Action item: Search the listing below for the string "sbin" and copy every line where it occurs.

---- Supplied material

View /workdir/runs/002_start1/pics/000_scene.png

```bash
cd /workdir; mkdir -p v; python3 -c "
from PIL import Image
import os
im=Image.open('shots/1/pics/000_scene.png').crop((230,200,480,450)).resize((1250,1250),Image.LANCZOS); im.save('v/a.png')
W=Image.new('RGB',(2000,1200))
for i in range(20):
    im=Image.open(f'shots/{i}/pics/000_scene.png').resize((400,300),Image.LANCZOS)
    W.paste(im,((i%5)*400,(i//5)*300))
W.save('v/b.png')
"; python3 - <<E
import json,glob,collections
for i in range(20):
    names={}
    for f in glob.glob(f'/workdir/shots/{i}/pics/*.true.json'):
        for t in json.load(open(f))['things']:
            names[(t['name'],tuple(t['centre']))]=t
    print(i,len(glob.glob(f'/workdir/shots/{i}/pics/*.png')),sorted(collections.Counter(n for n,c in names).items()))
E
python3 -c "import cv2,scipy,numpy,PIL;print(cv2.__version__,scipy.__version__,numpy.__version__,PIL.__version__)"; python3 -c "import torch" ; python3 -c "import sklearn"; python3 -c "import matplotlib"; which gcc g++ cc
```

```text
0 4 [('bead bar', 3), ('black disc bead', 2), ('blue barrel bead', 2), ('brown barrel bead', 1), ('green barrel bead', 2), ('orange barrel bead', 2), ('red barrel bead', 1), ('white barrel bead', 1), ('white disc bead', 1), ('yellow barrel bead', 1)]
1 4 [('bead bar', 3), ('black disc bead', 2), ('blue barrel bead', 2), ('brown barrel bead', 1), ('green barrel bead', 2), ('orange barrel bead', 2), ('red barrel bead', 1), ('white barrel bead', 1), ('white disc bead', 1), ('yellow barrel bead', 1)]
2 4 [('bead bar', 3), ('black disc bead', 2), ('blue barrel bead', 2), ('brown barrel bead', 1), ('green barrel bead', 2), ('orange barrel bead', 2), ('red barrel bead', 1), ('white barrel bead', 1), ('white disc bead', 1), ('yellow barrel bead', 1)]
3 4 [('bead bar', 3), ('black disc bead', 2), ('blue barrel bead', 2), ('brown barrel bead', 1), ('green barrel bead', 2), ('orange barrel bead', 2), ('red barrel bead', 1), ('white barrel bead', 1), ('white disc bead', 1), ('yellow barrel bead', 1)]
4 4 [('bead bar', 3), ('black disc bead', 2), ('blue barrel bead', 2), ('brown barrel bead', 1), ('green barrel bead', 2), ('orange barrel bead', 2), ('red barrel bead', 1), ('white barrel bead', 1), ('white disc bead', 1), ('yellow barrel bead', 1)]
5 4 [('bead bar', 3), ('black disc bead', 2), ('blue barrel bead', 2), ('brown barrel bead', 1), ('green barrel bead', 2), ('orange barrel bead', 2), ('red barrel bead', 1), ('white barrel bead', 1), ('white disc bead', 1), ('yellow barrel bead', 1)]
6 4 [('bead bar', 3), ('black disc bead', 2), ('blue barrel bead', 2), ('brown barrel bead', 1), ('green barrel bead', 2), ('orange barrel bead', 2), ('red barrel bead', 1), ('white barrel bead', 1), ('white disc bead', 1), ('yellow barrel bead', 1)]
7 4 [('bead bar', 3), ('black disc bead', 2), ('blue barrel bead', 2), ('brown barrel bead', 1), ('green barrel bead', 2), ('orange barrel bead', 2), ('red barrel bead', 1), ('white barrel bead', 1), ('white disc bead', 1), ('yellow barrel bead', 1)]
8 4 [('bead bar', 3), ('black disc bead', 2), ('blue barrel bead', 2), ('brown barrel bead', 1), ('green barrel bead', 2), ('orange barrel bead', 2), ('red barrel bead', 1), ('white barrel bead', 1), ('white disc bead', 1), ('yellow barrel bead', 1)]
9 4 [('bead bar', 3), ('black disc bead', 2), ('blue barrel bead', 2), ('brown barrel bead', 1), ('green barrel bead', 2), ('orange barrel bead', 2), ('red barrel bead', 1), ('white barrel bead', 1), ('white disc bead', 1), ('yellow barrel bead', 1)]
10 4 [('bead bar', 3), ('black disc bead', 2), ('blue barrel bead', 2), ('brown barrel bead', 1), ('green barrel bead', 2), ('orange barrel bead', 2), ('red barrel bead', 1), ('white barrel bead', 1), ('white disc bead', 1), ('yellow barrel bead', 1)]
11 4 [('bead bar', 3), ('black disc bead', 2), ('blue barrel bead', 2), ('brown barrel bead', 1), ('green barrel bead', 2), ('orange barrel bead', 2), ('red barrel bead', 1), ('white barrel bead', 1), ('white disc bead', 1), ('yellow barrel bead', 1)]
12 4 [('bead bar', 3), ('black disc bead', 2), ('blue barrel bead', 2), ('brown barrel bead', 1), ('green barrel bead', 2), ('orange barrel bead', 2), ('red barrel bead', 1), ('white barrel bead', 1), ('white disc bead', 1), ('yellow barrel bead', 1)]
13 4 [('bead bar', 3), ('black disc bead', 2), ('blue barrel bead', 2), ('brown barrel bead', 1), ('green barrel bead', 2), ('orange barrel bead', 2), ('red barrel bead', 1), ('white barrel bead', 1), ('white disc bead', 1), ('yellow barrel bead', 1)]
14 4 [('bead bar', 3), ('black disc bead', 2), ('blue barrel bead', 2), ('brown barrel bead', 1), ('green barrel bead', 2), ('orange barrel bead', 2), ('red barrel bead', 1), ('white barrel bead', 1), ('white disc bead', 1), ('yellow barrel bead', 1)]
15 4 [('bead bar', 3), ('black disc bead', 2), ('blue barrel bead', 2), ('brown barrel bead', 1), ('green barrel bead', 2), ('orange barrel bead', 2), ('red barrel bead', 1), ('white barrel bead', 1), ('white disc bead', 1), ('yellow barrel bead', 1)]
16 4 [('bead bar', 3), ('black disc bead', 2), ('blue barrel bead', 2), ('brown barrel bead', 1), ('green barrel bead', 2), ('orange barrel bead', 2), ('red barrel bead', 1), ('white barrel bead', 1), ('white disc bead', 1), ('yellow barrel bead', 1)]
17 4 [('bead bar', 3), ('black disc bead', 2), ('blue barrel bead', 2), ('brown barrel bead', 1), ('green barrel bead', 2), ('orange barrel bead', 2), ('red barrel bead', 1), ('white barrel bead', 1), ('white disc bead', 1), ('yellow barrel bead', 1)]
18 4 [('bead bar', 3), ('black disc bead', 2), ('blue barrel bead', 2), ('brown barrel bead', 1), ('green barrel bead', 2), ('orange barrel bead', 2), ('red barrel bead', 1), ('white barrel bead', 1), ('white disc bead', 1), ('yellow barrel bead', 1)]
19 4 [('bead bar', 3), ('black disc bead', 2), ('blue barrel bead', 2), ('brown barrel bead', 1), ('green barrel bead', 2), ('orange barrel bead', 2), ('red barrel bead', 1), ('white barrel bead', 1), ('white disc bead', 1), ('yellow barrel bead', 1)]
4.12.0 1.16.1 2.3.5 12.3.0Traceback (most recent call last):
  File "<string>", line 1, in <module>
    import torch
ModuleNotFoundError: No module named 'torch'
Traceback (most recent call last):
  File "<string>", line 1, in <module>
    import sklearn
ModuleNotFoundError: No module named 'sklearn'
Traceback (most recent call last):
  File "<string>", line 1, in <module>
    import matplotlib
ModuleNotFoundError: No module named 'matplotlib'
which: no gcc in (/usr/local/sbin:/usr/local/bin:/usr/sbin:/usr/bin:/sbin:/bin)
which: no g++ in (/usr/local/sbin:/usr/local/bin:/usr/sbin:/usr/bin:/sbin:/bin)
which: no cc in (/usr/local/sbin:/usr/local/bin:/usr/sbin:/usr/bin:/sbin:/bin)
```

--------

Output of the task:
which: no gcc in (/usr/local/sbin:/usr/local/bin:/usr/sbin:/usr/bin:/sbin:/bin)
which: no g++ in (/usr/local/sbin:/usr/local/bin:/usr/sbin:/usr/bin:/sbin:/bin)
which: no cc in (/usr/local/sbin:/usr/local/bin:/usr/sbin:/usr/bin:/sbin:/bin)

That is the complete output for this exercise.